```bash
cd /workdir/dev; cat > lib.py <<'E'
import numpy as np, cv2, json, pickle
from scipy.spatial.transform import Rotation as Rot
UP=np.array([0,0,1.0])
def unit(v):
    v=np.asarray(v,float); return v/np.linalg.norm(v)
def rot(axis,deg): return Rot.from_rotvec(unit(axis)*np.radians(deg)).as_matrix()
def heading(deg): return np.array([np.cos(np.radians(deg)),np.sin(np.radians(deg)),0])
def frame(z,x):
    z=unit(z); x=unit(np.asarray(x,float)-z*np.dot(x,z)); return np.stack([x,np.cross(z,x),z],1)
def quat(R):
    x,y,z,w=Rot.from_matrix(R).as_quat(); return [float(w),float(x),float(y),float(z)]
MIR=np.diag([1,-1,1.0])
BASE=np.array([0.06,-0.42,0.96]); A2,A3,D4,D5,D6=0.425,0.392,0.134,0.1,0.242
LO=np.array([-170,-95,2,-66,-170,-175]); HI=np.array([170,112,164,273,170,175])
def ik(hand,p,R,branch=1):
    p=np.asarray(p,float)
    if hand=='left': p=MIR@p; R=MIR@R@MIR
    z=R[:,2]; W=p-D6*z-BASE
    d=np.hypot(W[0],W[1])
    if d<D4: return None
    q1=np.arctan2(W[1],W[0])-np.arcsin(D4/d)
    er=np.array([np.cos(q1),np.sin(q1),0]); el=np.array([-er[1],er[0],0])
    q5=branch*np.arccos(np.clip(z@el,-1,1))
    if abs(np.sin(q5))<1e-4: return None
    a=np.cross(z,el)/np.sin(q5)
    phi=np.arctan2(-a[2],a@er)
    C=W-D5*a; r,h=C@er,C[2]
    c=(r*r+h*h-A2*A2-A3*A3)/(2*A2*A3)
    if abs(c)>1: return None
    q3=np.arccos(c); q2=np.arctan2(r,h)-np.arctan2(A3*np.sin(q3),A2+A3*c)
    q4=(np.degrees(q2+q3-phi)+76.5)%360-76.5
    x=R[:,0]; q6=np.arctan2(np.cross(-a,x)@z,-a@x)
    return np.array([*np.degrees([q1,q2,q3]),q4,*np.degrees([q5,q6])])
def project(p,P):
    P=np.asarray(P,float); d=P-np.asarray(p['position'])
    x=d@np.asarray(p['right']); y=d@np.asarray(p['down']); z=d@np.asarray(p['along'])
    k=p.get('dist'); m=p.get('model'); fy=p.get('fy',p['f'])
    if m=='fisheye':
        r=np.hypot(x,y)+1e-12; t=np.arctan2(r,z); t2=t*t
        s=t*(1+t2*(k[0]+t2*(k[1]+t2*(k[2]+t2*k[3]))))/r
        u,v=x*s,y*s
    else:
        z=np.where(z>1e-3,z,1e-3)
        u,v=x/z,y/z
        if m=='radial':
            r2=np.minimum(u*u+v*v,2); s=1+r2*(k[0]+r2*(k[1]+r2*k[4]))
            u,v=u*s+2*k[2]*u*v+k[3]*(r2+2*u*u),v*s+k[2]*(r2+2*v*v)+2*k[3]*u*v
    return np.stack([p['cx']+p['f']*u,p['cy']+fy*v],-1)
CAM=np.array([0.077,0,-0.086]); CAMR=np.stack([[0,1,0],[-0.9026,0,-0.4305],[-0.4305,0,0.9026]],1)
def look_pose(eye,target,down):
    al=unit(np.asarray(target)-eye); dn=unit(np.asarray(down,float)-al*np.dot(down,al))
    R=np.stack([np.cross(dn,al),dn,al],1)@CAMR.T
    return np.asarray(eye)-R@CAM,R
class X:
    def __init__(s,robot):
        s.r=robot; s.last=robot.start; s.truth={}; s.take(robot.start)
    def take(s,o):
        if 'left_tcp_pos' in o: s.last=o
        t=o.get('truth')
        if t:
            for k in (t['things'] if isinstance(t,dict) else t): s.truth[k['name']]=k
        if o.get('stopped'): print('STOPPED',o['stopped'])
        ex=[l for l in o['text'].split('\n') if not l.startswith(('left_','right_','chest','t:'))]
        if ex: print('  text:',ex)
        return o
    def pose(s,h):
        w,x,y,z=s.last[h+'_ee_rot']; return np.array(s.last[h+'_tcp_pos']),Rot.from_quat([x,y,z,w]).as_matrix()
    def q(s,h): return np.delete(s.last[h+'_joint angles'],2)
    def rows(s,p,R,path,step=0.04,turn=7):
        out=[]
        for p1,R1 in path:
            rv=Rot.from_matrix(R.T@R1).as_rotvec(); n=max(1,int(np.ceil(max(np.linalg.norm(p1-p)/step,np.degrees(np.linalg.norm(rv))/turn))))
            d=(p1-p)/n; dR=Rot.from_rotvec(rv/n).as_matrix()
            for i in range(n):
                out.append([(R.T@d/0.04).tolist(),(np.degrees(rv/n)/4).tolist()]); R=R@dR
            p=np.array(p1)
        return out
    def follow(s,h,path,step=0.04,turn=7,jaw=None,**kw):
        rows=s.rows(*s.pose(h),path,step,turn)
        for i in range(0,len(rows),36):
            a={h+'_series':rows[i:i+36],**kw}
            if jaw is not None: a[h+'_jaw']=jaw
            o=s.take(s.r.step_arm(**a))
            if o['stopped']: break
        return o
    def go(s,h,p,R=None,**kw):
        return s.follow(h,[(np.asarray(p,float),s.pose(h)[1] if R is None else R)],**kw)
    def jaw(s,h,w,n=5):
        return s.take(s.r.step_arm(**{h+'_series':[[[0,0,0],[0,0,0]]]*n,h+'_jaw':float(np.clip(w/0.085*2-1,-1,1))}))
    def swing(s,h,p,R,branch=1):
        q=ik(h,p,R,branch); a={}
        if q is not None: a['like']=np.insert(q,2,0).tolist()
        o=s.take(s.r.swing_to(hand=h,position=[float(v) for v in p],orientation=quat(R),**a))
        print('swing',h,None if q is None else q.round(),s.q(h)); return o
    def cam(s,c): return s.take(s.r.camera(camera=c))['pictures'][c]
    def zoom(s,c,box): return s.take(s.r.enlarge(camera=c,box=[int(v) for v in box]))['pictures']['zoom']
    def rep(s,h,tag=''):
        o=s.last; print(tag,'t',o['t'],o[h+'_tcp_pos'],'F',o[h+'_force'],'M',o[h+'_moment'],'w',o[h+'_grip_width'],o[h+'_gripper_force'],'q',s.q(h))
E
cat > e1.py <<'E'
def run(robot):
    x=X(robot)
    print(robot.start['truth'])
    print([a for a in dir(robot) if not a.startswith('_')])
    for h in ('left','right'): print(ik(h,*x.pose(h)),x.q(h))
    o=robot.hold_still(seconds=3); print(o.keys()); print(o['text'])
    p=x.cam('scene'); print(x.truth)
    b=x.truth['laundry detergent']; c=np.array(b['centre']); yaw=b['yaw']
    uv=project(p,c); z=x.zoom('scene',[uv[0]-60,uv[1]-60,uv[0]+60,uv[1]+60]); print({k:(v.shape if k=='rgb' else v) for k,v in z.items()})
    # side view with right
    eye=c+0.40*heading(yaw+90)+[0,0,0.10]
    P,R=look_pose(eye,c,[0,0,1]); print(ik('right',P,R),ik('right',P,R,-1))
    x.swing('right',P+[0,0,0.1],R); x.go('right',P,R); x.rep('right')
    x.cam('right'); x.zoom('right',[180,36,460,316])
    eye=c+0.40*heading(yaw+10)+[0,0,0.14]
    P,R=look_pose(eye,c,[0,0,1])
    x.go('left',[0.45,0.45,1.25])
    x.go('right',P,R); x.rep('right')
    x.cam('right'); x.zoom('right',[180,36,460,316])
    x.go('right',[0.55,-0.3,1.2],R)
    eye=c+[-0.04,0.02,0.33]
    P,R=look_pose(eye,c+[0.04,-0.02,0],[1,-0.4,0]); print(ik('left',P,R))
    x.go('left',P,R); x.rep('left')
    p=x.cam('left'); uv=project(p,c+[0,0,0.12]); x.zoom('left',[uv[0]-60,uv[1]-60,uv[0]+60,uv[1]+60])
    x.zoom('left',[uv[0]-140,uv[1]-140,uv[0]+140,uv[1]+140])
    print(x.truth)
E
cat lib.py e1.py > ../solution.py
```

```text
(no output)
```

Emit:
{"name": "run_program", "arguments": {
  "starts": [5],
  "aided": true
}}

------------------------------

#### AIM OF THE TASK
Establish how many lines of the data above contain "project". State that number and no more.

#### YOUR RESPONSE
3